The present production, performed during a period of widespread feminist consciousness raising, struck many by its immediacy to current concerns, but audience reactions could be distressing to the star, especially when, as often happened, women in the audience were so elated by Nora’s decision to leave her fatuous husband, Torvald (Donald Madden), that they shouted “Right on!” Similarly annoying were the hisses emanating from male spectators. Bloom tried to play down the play’s “relevance” and suggest instead its universal concern with “human freedom and dignity.”
A Doll’s House received “a superlative revival,” according to Clive Barnes, in what T.E. Kalem described as “a strong, scrupulous and thoroughly rewarding production.” Martin Gottfried called it “one of the most satisfying stage experiences of my life.” The staging, acting, and design were highly thought of, but there were disclaimers from a few. To Harold Clurman, the mounting lacked a “living texture—truth of feeling and behavior,” despite its “clean, crisp, brisk, intelligible handling.” The British influence (director, designer, star) may have robbed it of “shadows, hesitations, [and] ambiguities,” he suggested.
|Robert Gerringer, Claire Bloom.|
Stanley Kauffmann and Clurman may have been turned off by what they viewed as the star’s cool and unappealing Nora, but almost every other reviewer rejoiced at her triumphant embodiment of the role.
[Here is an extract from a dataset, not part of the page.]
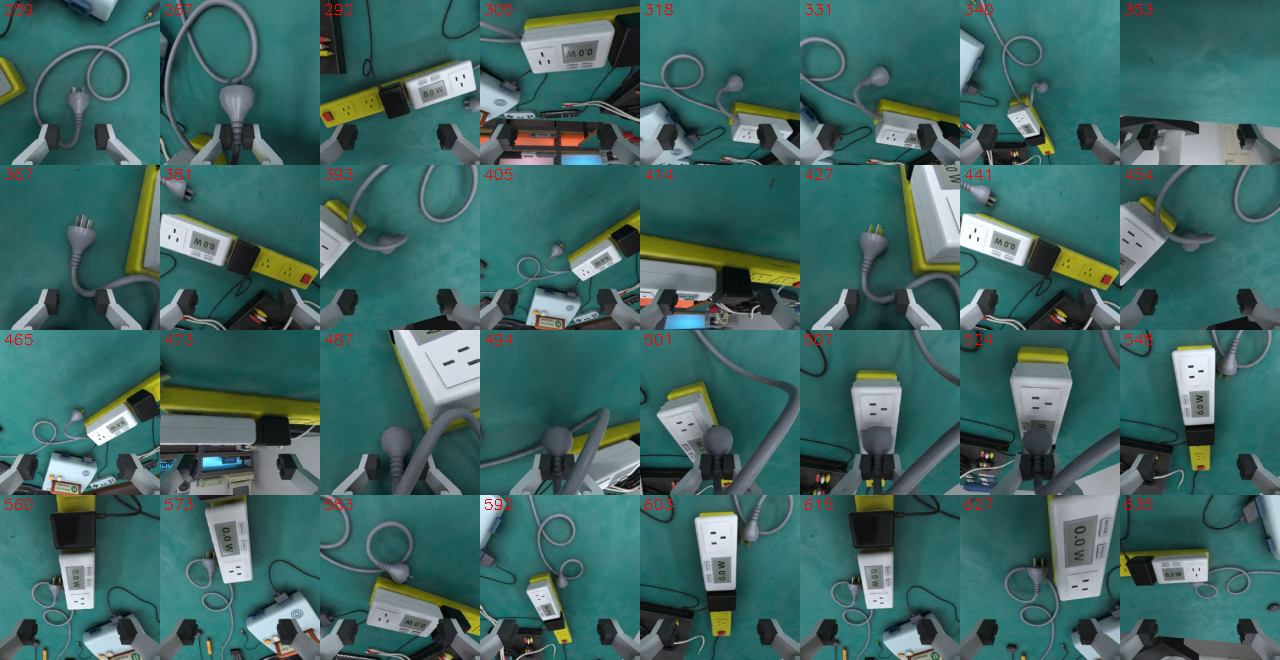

Bloom’s skill at suggesting early in the play the path Nora would eventually take gave her interpretation an unexpected depth, so that “Even as Nora was nestling her pretty head against her husband’s waistcoat while she seduced him with quick flattery . . . there was a strain about the eyes, an indication of an intelligence withheld,” observed Walter Kerr. Yet this approach may have robbed her of a basic appeal, as “clipping the butterfly’s wings left us with something of a dragonfly,” he averred.
Clurman took the opposite view, seeing only “routine jollity” in the opening scenes and failing to note the hints that Kerr describes. John Simon perceived “an extremely fetching, diaphanous yet real Nora. She uses a minimum of vocal and behavioral props, but manages not only to age but also to come of age in a matter of minutes before our eyes. . . . [W]hat is truly in the final phase is that a good deal of the innocence, vulnerability and grace of Nora is preserved even in the hour of hard lucidity. . . . It makes the concluding scene profoundly and believably moving.”
Roy Shuman was Dr. Rank, Patricia Elliott was Mrs. Kristine Lind, Robert Gerringer was Nils Krogstadt. Bloom was selected by the Drama Desk for its Outstanding Performance award. Her performance can be viewed in a 1973 film version, again directed by Patrick Garland, with Anthony Hopkins as Torvald and a supporting cast of stellar British actors: Denholm Elliott, Ralph Richardson Edith Evans, and Helen Blatch.
|Liv Ullmann, Barton Heyman.|
D: Tormod Skagestad; S: Santo Loquasto; C: Theoni V. Aldredge; L: Martin Aronstein; P: New York Shakespeare Festival Lincoln Center; T: Vivian Beaumont Theatre; 3/5/75-4/20/75 (56)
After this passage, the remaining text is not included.